Der Hintergrund ist ein ganz anderer: Gräbner hat sich mit möglichster Unvoreingenommenheit der Vertonung dieser Gedichte angenommen, wobei die CD in drei Blöcke gegliedert ist. Der erste, namengebende „Solang du lebest, ist es Tag“, beruht auf einer sehr speziellen Zusammenstellung, gleichsam einer privaten Kanonisierung, denn es sind zwölf romantische Liebesgedichte aus der Sammlung einer Freundin, die ihn auch um die Vertonung bat. Die Verse von Goethe, Mörike, Eichendorff, Storm und Hebbel hat Gräbner völlig neu vertont, mit eigener musikalischer Sprache, die ganz andere Wege geht als die Vorgänger aus dem 19. Jahrhundert sie beschritten hatten.
Drei Petrarca-Sonette mit Gedichten aus den „Canzoniere“ des berühmten Renaissance-Poeten bilden die zweite Abteilung; sie entsprangen der Italien-Leidenschaft Gräbners und der Beschäftigung mit den Liszt´schen Sonett-Liedern.
„Drei mal Drei Lieder“ heißt der dritte Block, dem Texte von Heine, Goethe und Tucholsky zugrunde liegen. Programmatisch sind sie auch deswegen interessant, weil hier freimaurerische Werte und zentrale philosophische Fragen im Mittelpunkt stehen.
Gesungen werden all diese Lieder von der Sopranistin und Gesangspädagogin Gesche Geier, Partnerin in jeder Hinsicht, wie Gräbner selbst sagt. Die gebürtige Rostockerin sang schon an vielen namhaften internationalen Bühnen in zahlreichen, sehr unterschiedlichen Rollen vom Barock bis in die Moderne; gemeinsam mit Gräbner entwickelte sie unterschiedliche konzeptionelle Liedprogramme, wobei die vorliegende CD das Debüt-Album der beiden war.
Fast unnötig zu sagen, daß Gräbner selbst am Flügel sitzt, während er seine sehr eigene Tonsprache intoniert. Die basiert zwar auf einem an die Spätromantik bis Expressionismus erinnernden Duktus, aber er begegnet einer möglichen Rückwärtsgewandtheit durch reizvolle Brechungen, die mit dem Atonalen zwar spielen, aber stets eingängig bleiben. Dodekaphonische Anklänge verleihen den Melodien mitunter eine feinherbe Note, aber die musikalischen Linien bleiben stets am Text und umschmiegen die Verse. Gräbner ist eben mit Leib und Seele Opern- und Liedkenner und weiß, wie man eine motivische Dichte von Wort und Klang erzeugt.
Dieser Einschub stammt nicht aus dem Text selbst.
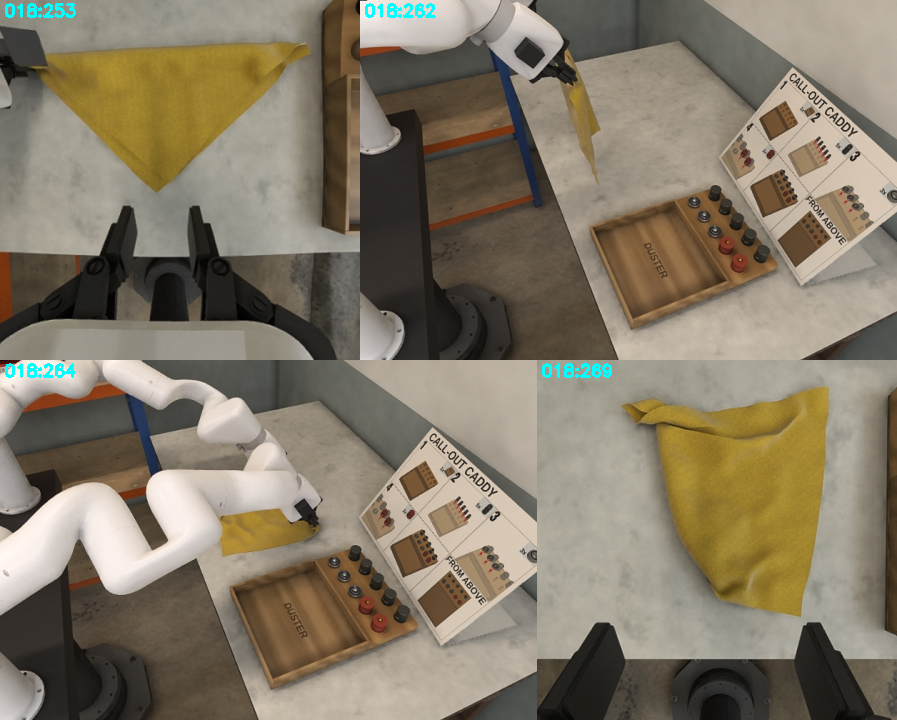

Gesche Geier singt die gesanglich teils sehr anspruchsvollen Melodien bzw. freien Tonfolgen mit zuweilen halsbrecherischen Intervallen souverän und meidet jegliches romantisierendes Pathos. Ihr Sopran ist hell und gerade in den Höhen von kristallener Klarheit; auf eine deutliche Textwiedergabe legt sie besonderen Wert.
So hat man diese Gedichte tatsächlich noch nicht wahrgenommen und diese sehr eigene Interpretation und die musikalische Wege-Führung vom Romantischen ins Existentiell-Philosophische ist ausgesprochen anziehend, individuell und neuartig.
Ein CD-Fundstück, das denjenigen, die den Musikwissenschaftler aus seinen Bayreuther Einführungen kennen, einmal den Komponisten Hans Martin Gräbner nahebringt.